Edexcel A Level geography - Tectonics

Tectonic hazards

Earthquakes are common, and they can develop into disasters, particularly if they cause secondary hazards like landslides or tsunamis. At convergent and conservative margins there is more risk from earthquakes, as divergent margins are often in the sea, and also lead to less powerful quakes. The four types of plate boundaries present differing levels and types of risk.

  • The explosivity of a volcano depends on the amount of dissolved gases in the magma and how easily they can escape

Volcanoes appear most commonly at subduction zones, as magma plumes rise through weaknesses in the crust

Theoretical frameworks and plate movements

Two types of crust:

  • Oceanic - basalt

  • Continental - granite

At spreading ridges, magma is gap-filling, and it locks onto the earth’s magnetic field as it cools, and the process of this can be dated using paleomagnetism, which can detect periods of increased and decreased tectonic activity historically.

At subduction zones, the friction of a locked fault can exceed a threshold and cause a megathrust earthquake

Tectonic plate - massive irregular slab of solid rock, generally composed of both oceanic and continental lithosphere

Fracture - any separation in a geological formation, like a joint or fault that divides the rock into multiple pieces

At a convergent plate boundary, the hypocentre is along the Benioff zone, and it can be at a depth of anywhere between 0-700km

Continental crust is not created as it is more buoyant than oceanic, and is therefore not created or destroyed at plate boundaries

Palaeomagnetism

  • Study of earth’s magnetic field in rocks

  • The magnetic field of the earth is constantly changing, and this can be over a timescale of milliseconds to millemia.

    • Short term - pulsations, fluctuations, daily magnetic variation

    • Long term - secular variation, geomagnetic excursions and geomagnetic reversals

  • Because of these variations, rocks’ magnetic fields end up pointing different directions as they have locked on to the magnetic field at different points.

Plate margins

  • Alfred Wegener’s continental drift theory:

    • Continents fit well together

    • Fossils of some species (ie. cynognathus which could not swim) found in different continents separated by a body of water

    • Mountains and volcanoes made of the same rock in different areas

CONSERVATIVE MARGINS:

  • Two plates slide past each other, caused by convection currents in the mantle, resulting in a break in the crust as they move called a fault.

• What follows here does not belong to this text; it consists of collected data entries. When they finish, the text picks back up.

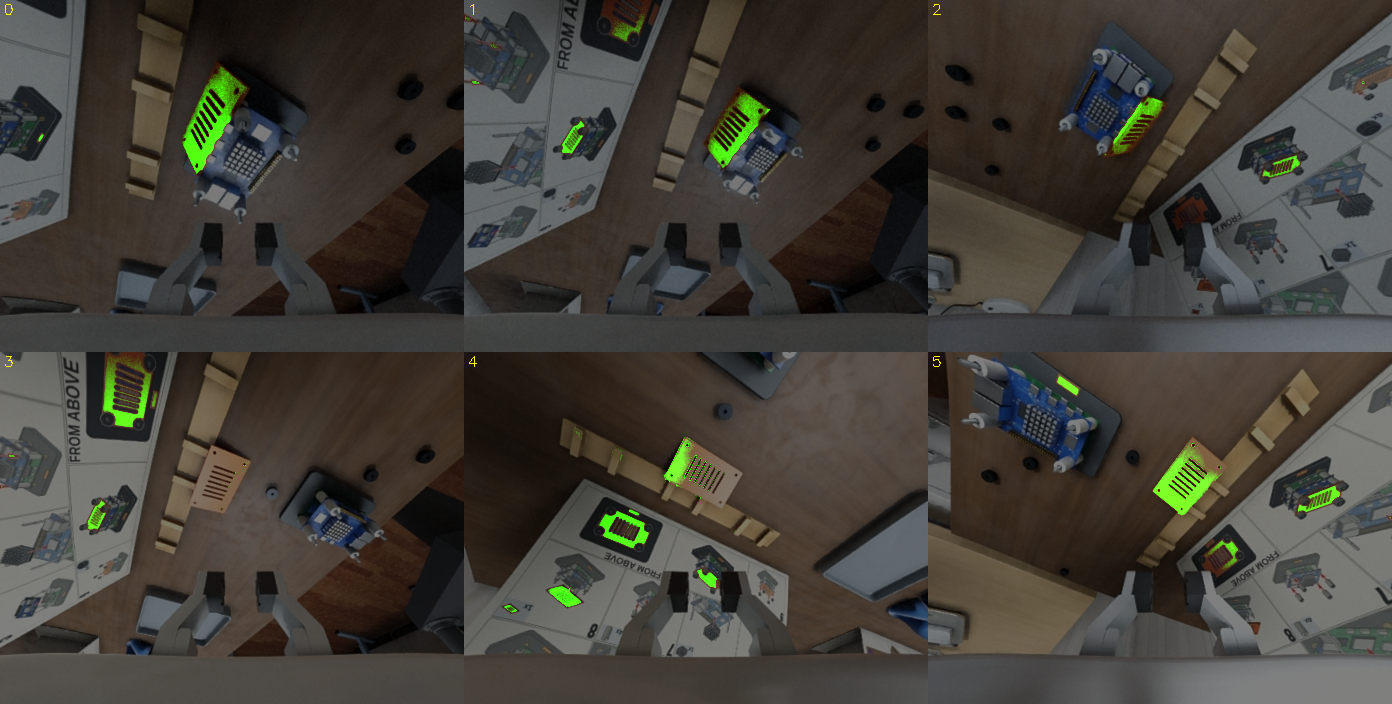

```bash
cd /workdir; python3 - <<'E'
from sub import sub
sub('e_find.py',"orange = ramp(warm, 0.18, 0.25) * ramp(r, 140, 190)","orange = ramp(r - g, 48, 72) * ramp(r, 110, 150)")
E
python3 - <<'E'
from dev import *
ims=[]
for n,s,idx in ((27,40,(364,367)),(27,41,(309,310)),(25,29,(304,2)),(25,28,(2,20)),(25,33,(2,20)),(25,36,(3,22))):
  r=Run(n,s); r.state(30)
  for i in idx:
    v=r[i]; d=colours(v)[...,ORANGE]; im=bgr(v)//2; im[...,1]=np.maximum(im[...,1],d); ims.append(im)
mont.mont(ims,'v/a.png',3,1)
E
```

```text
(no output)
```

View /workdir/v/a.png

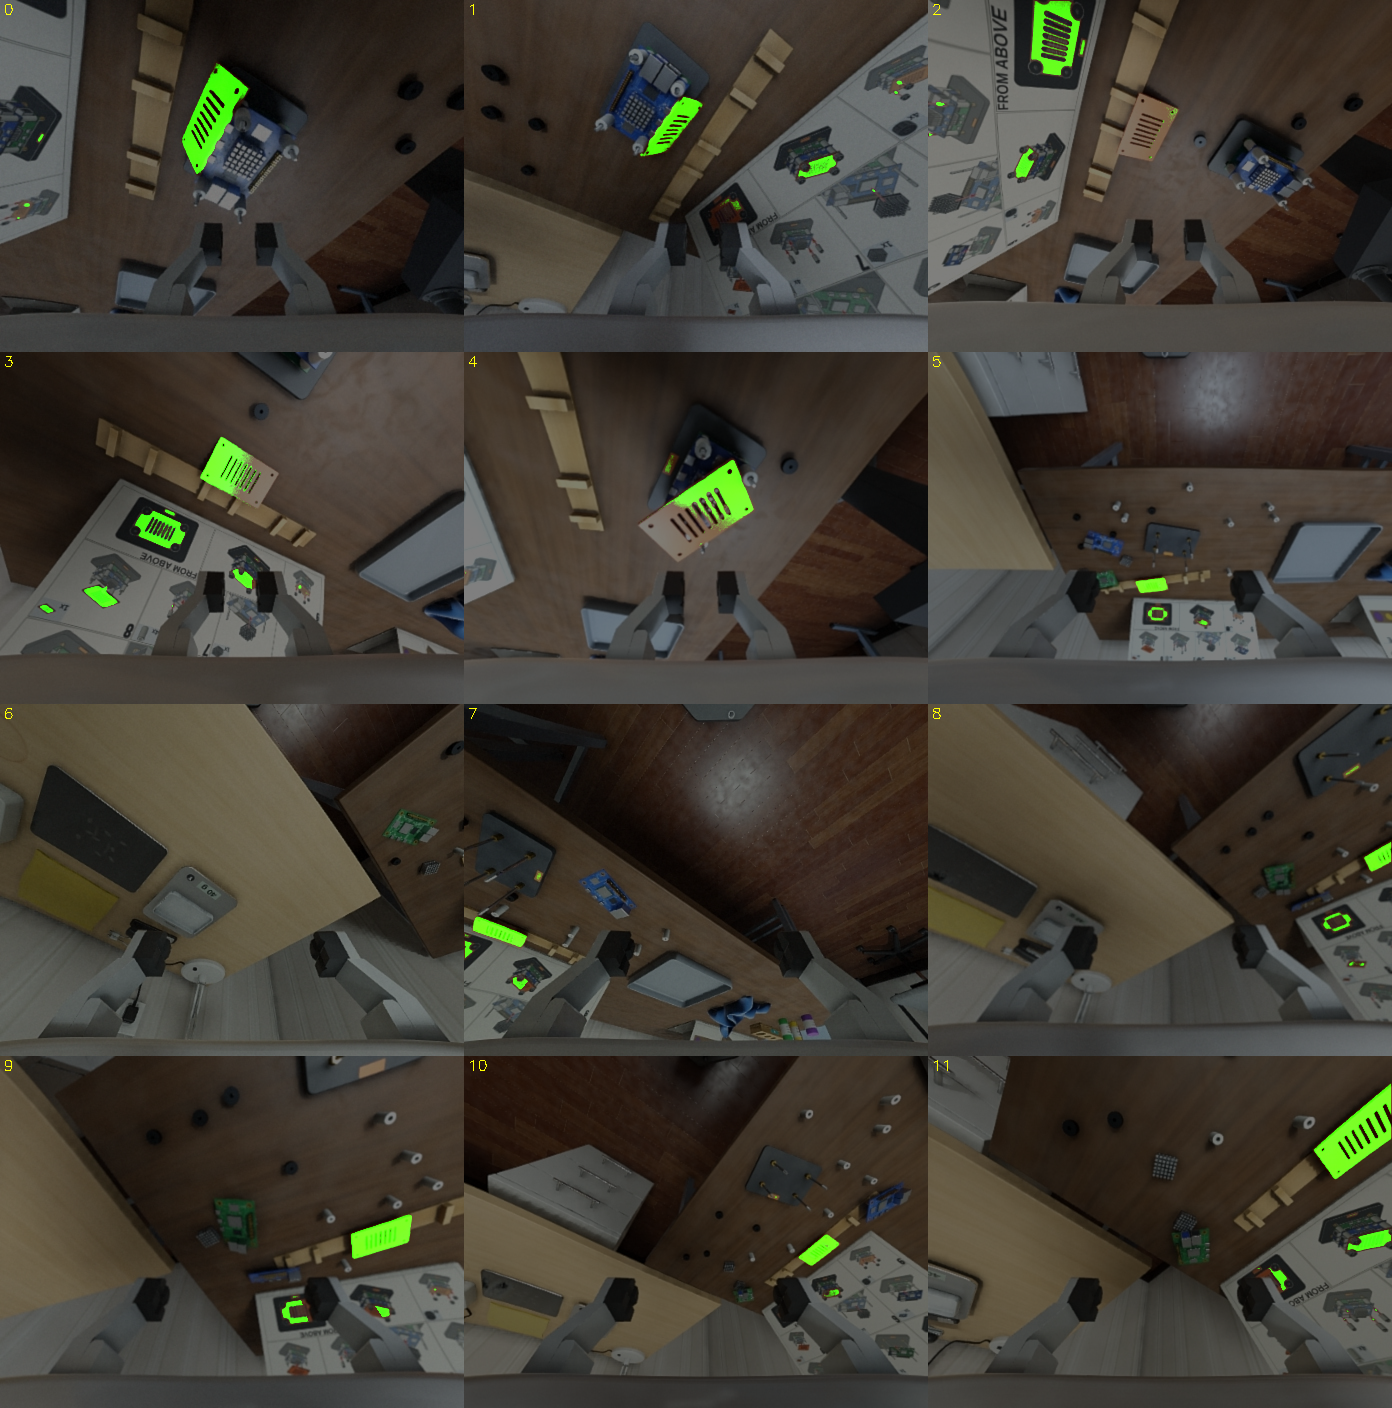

    • If on a large scale, this fault is called a transform fault

  • Very powerful earthquakes, as plates are jagged not smooth, and thus create lots of friction. This builds up until the plates can no longer deal with the stress, at which point the fault slips, rocks jolt and a thrust earthquake is caused

  • No volcanoes as no lithosphere is created or destroyed

  • Example: San Andreas Fault - lots of earthquakes

CONVERGENT (o+c)

  • Oceanic crust is denser than continental, and so oceanic crust gets subducted beneath continental into the mantle through slab pull, melting it

  • Deep ocean trenches are found at the point of subduction

  • Fold mountains are found here, as when these two plates collide, continental is crumpled and pushed up

  • These mountains are volcanoes as magma from the melting subducted plate pushes up through faults, creating explosive eruptions of andesitic lava

  • Friction between colliding plates and their subduction causes intermediate and deep focus earthquakes along the Benioff zone, of moderate magnitude and therefore of medium risk

  • Example - West of South America, where the Nazca plate is subducted, creating Andesitic lava and the Andes mountains.

CONVERGENT (o+o)

  • When two oceanic plates collide, the denser one is subducted beneath the other, forming deep ocean trenches

  • There are earthquakes here with hypocentres all along the Benioff Zone - the 2004 Indian Ocean Tsunami was caused by an earthquake at one of these faults

  • Magma from the subducting plate can rise to form underwater volcanoes, sometimes being so big that they rise above the sea level and form island arcs, like the Aleutian islands in Alaska

CONVERGENT (c+c)

  • When two continental plates collide, a collision margin occurs. As both have similar density, neither is subducted

  • Instead, sediments from both plates crumple and are forced downwards to push the lithosphere down, but also upwards to create fold mountains.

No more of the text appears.